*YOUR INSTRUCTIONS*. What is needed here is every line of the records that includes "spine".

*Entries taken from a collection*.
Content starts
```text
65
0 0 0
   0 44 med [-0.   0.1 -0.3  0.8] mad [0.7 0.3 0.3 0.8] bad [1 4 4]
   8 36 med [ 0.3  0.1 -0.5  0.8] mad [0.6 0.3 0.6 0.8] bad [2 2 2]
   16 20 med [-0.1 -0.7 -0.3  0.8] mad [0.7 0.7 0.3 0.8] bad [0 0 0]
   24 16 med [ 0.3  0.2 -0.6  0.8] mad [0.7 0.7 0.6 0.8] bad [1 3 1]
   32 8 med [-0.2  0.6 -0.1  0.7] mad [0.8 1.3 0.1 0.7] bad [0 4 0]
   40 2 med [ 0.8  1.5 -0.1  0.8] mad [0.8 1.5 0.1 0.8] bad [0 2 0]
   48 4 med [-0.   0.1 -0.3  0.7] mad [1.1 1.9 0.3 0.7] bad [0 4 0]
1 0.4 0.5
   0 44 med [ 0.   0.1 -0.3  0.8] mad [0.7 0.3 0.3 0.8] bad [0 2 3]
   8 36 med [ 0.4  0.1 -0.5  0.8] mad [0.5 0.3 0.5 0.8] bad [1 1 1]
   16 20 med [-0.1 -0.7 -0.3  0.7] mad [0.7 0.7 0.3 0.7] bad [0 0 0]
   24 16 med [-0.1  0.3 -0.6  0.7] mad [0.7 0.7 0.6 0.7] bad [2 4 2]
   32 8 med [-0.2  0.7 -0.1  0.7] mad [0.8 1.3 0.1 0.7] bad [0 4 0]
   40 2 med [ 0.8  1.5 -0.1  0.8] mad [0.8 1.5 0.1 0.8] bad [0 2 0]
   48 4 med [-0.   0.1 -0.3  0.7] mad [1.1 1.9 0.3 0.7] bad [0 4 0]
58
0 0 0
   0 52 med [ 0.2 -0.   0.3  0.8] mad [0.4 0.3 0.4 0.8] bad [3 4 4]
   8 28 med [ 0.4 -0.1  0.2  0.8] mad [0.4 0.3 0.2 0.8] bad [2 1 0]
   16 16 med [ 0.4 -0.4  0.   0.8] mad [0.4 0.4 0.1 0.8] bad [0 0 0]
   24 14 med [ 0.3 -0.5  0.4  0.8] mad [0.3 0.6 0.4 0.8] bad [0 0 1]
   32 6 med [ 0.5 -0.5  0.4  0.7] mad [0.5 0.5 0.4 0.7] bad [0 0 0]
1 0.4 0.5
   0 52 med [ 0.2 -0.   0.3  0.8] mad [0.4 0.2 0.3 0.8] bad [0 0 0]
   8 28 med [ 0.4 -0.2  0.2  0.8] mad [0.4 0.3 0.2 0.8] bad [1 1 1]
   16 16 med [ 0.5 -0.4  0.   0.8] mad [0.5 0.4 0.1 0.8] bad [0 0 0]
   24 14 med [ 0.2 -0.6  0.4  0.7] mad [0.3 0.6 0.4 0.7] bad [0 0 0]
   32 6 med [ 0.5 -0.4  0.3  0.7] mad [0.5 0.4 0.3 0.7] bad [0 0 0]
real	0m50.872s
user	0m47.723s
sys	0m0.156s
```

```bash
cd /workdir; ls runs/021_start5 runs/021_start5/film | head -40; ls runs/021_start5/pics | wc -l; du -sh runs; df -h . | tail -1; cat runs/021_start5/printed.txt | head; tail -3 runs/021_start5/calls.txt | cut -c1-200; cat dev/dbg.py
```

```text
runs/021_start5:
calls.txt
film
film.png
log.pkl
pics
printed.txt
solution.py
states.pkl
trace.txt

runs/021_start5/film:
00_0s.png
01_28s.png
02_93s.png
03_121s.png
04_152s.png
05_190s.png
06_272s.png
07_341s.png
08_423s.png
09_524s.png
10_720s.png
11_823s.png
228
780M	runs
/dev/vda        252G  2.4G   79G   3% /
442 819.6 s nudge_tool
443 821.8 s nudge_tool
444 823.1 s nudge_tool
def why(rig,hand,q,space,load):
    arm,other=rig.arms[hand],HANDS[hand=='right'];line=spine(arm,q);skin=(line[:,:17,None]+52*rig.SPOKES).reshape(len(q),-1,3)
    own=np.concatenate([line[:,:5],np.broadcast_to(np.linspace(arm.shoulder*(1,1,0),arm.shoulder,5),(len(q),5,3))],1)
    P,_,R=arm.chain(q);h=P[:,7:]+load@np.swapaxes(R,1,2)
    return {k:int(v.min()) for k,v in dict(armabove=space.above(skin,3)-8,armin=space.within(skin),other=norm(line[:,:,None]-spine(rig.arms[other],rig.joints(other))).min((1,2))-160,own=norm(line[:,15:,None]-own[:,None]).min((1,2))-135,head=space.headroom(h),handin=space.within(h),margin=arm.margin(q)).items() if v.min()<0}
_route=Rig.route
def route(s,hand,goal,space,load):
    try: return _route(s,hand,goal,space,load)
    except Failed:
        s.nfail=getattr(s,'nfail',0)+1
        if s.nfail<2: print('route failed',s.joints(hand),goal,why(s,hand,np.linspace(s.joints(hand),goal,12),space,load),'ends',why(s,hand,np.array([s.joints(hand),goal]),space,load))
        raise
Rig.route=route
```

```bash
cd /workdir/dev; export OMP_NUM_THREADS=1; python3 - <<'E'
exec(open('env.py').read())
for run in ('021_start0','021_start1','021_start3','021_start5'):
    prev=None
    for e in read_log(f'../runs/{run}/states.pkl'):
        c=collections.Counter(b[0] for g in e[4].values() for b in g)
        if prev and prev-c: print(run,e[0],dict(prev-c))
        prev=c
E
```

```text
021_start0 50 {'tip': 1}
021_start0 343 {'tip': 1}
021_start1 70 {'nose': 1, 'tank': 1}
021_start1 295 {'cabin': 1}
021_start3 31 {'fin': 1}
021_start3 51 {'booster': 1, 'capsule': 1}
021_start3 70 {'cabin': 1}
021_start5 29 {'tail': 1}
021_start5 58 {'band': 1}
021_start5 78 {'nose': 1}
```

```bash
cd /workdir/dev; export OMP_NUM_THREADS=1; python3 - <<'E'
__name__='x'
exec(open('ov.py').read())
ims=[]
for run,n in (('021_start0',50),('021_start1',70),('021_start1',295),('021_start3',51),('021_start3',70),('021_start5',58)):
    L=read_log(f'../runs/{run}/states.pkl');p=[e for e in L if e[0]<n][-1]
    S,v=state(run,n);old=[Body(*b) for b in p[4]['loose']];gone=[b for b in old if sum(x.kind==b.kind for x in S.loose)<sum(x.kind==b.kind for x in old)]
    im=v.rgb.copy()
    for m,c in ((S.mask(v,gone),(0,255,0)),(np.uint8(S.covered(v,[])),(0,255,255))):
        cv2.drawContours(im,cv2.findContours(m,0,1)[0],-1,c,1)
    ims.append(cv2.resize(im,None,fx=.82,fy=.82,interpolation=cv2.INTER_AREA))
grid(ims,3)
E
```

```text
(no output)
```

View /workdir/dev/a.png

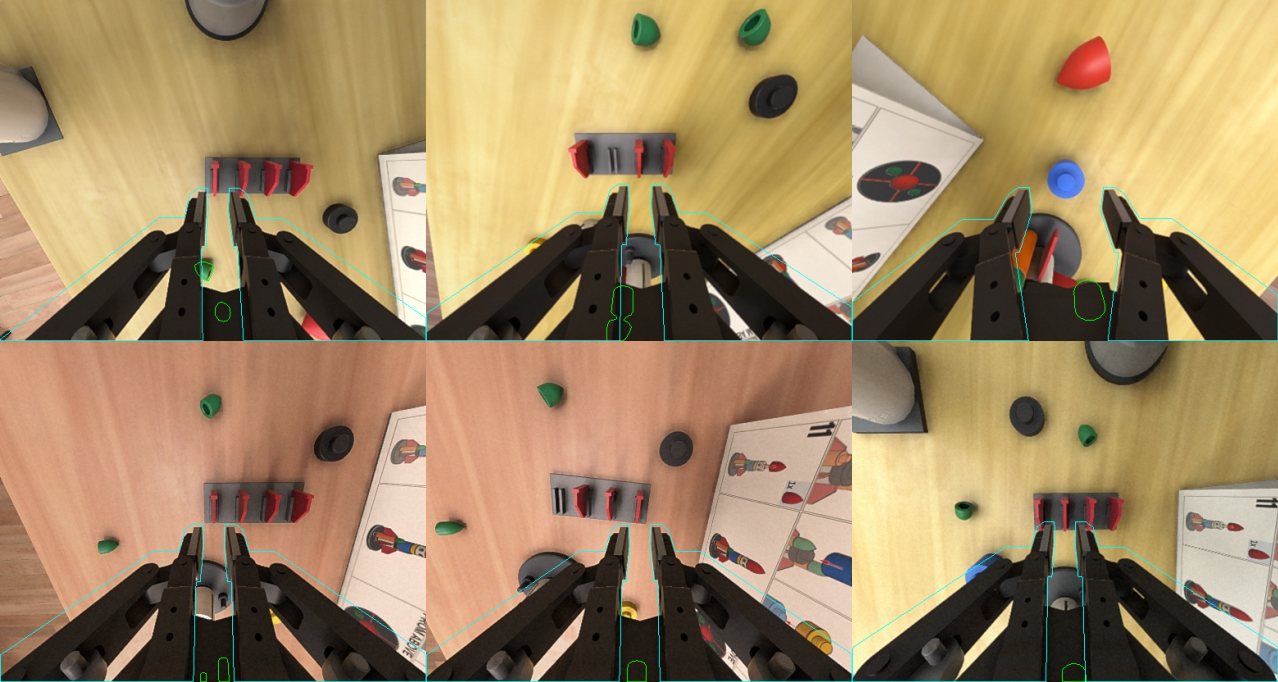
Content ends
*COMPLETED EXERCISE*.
    arm,other=rig.arms[hand],HANDS[hand=='right'];line=spine(arm,q);skin=(line[:,:17,None]+52*rig.SPOKES).reshape(len(q),-1,3)
    return {k:int(v.min()) for k,v in dict(armabove=space.above(skin,3)-8,armin=space.within(skin),other=norm(line[:,:,None]-spine(rig.arms[other],rig.joints(other))).min((1,2))-160,own=norm(line[:,15:,None]-own[:,None]).min((1,2))-135,head=space.headroom(h),handin=space.within(h),margin=arm.margin(q)).items() if v.min()<0}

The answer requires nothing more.